Turizm sektöründe sürdürülebilirlik adına tavsiyeleriniz neler olur? Sizce şirketler en çok hangi konuda bilinçlenmeli?
Turizm; doğa, kültürel miras ve toplum kültüründen beslenerek bunları ekonomik faydaya dönüştüren ve elliyi aşkın iş kolunu, sektörü besleyen bir endüstri olarak hem dünyamızın hem de sektörün geleceğini korumak için sürdürülebilir olmak zorundadır. Biliyoruz ki, gelecek kuşakların da bizimle aynı gereksinimlerini karşılayabilmeleri için turizm sektörü “sürdürülebilirlik” prensibi ile yönetilmeli. Bu gereksinimleri basitçe; etkileşim içinde bulunduğumuz ya da bulunmadığımız çevrenin bozulmadan veya değiştirilmeden korunması, kültürel bütünlüğün ve ekolojik dengenin korunması, biyolojik çeşitliliğin ve yaşam sistemlerinin gelecek yıllarda da korunacak şekilde idame ettirilmesi olarak sıralayabiliriz.

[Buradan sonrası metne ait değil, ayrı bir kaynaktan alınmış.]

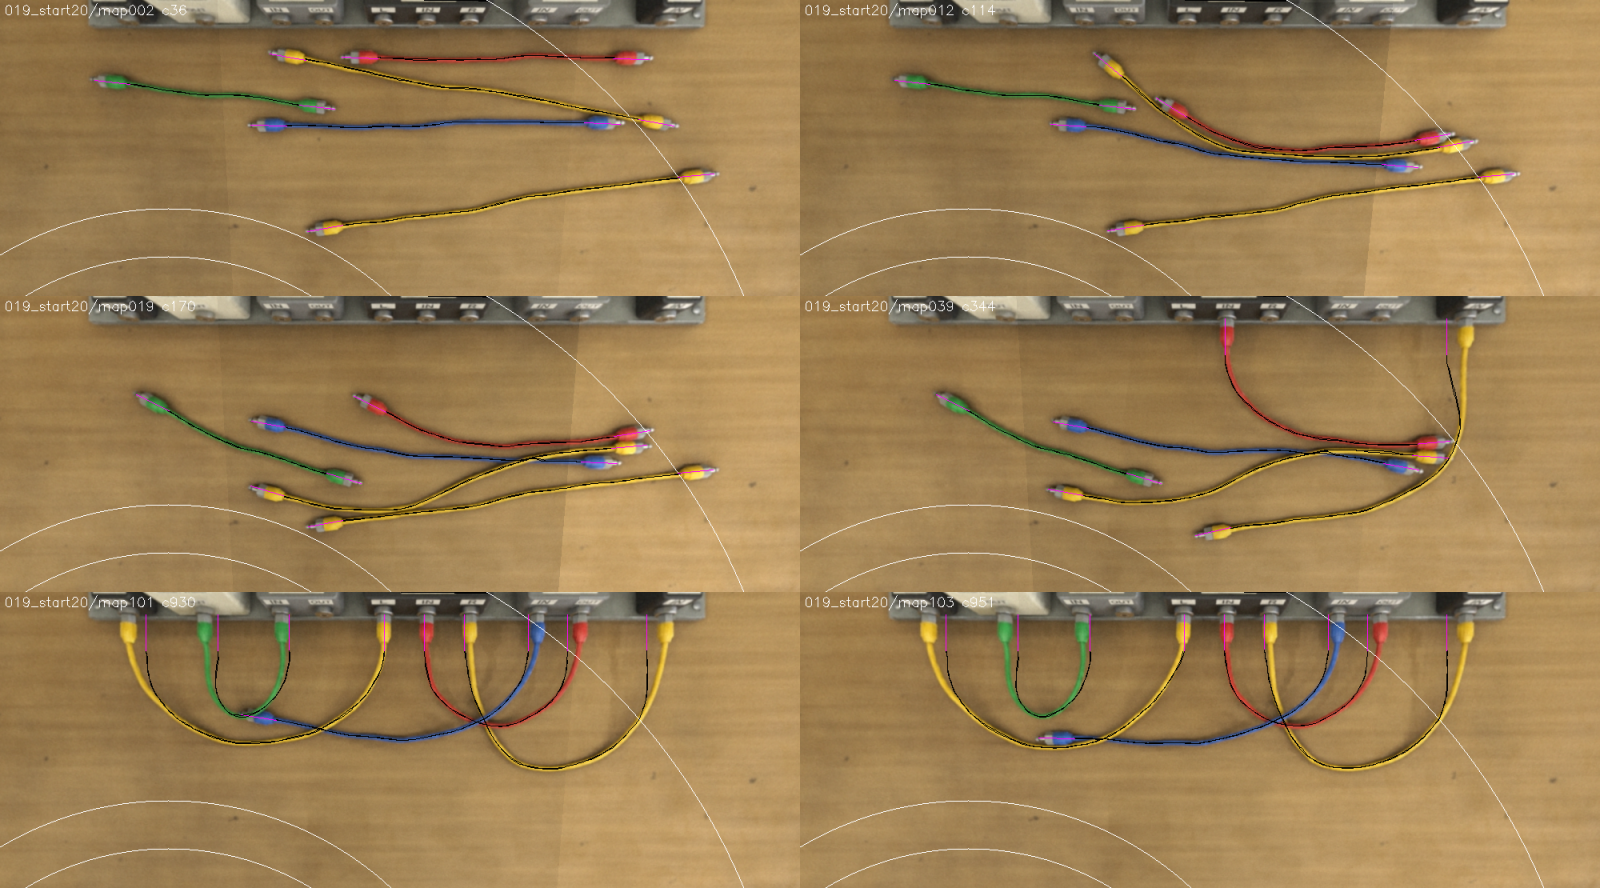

Yaklaşık olarak 4,5 milyar yaşında olan dünyamız özellikle son 100 – 150 yılda hızla artan insan nüfusu ve ihtiyaçları sebebiyle insan eliyle muazzam bir şekilde kirletiliyor. Bu zararın boyutu her geçen gün artmaya devam ediyor. Sürdürülebilirliğin sağlanması, dünyanın yaşamı desteklemeye devam etmesine imkan verecektir. Sektörümüzde “sürdürülebilir turizm” ve “sorumlu turizm” sadece bir akım olarak kalmamalı, sektördeki var oluşu devam ettirebilmek ve gelecek nesillere daha yaşanabilir bir dünya bırakmak adına hepimiz harekete geçmeliyiz.